Due to the heavy restrictions on harvest periods, it is critical that boats are ready on the very morning that the first day opens. Beating other boats to an area increases the catch exponentially and one day can make all the difference. Crab fishing docks are located at Dutch Harbor and the opening of a period sees a swarm of fishermen and crab boats, racing to find their treasure. They must first retrieve their pots and gear stacked at the docks.
In order to lure the crab, 700-pound cages called "pots" are dropped with bait of cod, herring and sardines which draw the crab in. They enter through a funnel that, once inside, keeps them from getting back out.

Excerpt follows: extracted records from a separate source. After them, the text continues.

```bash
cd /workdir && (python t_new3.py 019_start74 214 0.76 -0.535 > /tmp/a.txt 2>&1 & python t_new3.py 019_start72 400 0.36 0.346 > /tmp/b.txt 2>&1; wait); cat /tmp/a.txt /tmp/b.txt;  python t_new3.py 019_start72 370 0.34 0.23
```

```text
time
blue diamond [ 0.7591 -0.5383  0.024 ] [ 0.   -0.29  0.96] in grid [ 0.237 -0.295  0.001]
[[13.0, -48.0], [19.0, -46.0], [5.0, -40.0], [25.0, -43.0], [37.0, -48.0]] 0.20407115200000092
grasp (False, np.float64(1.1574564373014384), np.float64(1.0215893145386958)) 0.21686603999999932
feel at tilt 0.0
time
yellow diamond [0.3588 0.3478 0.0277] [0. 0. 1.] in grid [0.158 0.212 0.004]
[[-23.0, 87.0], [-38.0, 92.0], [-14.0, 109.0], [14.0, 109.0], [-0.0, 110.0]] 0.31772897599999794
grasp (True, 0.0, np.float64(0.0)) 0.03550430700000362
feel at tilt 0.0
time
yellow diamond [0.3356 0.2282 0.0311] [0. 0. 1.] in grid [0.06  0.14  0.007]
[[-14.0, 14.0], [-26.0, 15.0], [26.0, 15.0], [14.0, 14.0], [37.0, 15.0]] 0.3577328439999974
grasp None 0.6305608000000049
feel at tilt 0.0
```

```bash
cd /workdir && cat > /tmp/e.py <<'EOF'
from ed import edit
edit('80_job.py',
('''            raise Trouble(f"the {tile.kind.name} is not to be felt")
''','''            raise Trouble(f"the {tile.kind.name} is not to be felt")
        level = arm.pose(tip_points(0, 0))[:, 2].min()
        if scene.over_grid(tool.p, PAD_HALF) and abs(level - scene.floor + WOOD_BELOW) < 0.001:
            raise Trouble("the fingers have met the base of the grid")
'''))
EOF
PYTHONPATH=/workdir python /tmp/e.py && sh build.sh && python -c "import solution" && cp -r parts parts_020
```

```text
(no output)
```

Buoys are attached in order to locate the traps lying some 400 feet below. This is a very dangerous task. If the fisherman's foot gets tangled into the nylon roping, it will pull him right into the icy waters.
A typical crab boat has 6 guys working it, but a processing boat, such as the one Roger works on, has 18.
Each position has it's own requirements. There is always a mate, a captain, a skipper and a master. No matter the crew size, there must be at least three licensed people aboard.
Why would anyone take such risks against great odds? Well, of course there's the thrill.
And then there's the thrill of the pay!
It's not unheard of (in 2008) to haul in well over $100k on a single fishing trip (not being the
owner or skipper).
And let's not forgest the amazing scenes...
Nature's gift to the crab fisherman
Thank you, Roger!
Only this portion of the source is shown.